Probabilistic QoS Metric Forecasting in Delay-Tolerant Networks Using Conditional Diffusion Models on Latent Dynamics
Enming Zhang, Zheng Liu, Yu Xiang, Yanwen Qu
TL;DR
This paper addresses QoS metric forecasting in Delay-Tolerant Networks by reframing the task as probabilistic multivariate time-series forecasting and introducing a conditional diffusion framework on latent temporal dynamics. The proposed DiffTCN framework integrates diffusion models with contextual subsequences via latent dynamics captured by temporal convolutional networks and Transformer-based embeddings to handle non-stationary and multi-modal data. Empirical results on a public latency dataset show that DiffTCN improves MSE, MAE, and CRPS over strong baselines, while providing more reliable forecast distributions.
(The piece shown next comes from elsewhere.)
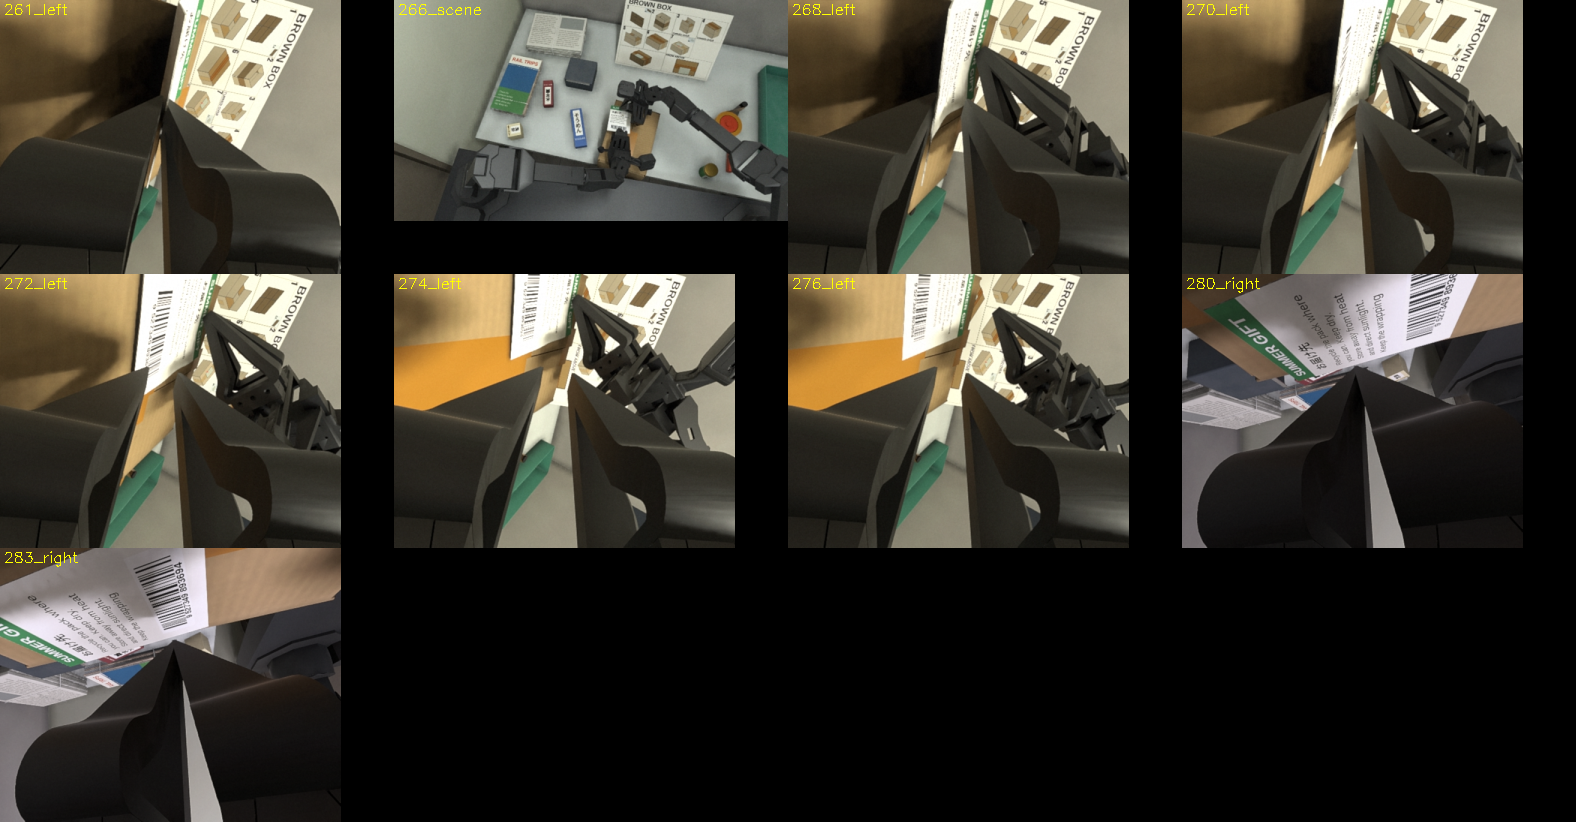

This work enables risk-aware QoS management in DTNs and opens avenues for handling out-of-distribution scenarios in dynamic networking environments.
Abstract
Active QoS metric prediction, commonly employed in the maintenance and operation of DTN, could enhance network performance regarding latency, throughput, energy consumption, and dependability. Naturally formulated as a multivariate time series forecasting problem, it attracts substantial research efforts. Traditional mean regression methods for time series forecasting cannot capture the data complexity adequately, resulting in deteriorated performance in operational tasks in DTNs such as routing. This paper formulates the prediction of QoS metrics in DTN as a probabilistic forecasting problem on multivariate time series, where one could quantify the uncertainty of forecasts by characterizing the distribution of these samples. The proposed approach hires diffusion models and incorporates the latent temporal dynamics of non-stationary and multi-mode data into them. Extensive experiments demonstrate the efficacy of the proposed approach by showing that it outperforms the popular probabilistic time series forecasting methods.